In acute kidney injury (AKI) mouse models, Snord3a deficiency alleviates renal injury. Snord3a regulates the stimulator of interferon genes (STING) signaling axis by promoting STING gene transcription, and its deficiency mitigates STING-associated ferroptosis phenotypes and tubular injury progression. Administration of Snord3a antisense oligonucleotides shows therapeutic advantage in AKI mouse models, highlighting its potential as a prognostic and therapeutic target for AKI [1].

In breast cancer, overexpression of Snord3a specifically sensitizes breast cancer cells to 5-fluorouracil (5-FU) by sponging miR-185-5p to enhance uridine monophosphate synthetase (UMPS) protein expression, suggesting it could be a biomarker and therapeutic target to improve 5-FU-based chemotherapy efficacy [2].

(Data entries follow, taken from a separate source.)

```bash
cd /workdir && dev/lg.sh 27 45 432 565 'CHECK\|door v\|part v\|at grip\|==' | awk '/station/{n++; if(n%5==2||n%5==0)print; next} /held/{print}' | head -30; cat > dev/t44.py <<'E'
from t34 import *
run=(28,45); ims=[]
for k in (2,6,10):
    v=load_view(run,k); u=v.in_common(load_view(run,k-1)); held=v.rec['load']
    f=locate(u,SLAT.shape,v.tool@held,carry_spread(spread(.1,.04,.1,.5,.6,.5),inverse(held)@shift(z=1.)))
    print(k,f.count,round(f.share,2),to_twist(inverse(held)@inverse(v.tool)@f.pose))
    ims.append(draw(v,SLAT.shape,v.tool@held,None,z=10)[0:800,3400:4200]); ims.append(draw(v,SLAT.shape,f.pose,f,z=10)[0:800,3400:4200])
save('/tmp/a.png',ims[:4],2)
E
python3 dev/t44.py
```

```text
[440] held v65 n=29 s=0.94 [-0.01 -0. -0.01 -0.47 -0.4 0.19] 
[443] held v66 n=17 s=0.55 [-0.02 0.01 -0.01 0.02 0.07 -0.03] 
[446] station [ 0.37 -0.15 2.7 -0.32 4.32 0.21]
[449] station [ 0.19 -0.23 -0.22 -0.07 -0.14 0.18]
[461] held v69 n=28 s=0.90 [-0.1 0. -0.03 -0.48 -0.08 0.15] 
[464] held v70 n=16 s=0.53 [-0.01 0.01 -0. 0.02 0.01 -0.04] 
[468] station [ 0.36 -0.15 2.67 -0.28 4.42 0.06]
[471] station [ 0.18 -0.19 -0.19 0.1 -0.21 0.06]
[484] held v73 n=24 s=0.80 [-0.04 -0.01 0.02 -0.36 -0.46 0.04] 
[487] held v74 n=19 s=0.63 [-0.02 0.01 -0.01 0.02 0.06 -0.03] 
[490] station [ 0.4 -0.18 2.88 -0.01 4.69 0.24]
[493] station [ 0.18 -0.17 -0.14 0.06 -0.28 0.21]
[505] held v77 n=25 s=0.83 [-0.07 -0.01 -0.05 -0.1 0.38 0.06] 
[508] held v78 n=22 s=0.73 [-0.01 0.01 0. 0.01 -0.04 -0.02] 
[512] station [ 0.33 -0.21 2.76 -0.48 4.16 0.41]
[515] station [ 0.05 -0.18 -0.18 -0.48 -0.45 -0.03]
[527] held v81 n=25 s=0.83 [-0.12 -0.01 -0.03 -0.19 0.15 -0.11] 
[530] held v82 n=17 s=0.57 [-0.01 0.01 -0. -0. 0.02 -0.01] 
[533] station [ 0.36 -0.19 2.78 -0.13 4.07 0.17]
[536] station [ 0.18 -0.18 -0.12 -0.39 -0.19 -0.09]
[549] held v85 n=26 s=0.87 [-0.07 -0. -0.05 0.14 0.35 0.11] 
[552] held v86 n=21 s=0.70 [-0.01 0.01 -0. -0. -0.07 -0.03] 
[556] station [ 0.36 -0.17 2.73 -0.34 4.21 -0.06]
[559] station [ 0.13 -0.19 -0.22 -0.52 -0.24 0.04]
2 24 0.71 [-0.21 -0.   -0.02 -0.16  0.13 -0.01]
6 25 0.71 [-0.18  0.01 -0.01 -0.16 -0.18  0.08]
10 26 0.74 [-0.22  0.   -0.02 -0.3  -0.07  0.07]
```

In leukemia, the transcription of Snord3a is increased upon leukemia transformation and enriched in leukemia stem cells. Suppression of Snord3a impairs leukemia cell proliferation and colony-forming capacity in AML cell lines and primary patient samples, with less impact on healthy CD34+ hematopoietic stem and progenitor cells [3].

In conclusion, Snord3a is involved in diverse biological functions across different disease areas. Gene knockout or knockdown models in mice and cell lines have been crucial in revealing its role in AKI, breast cancer, and leukemia, indicating its potential as a biomarker and therapeutic target in these diseases.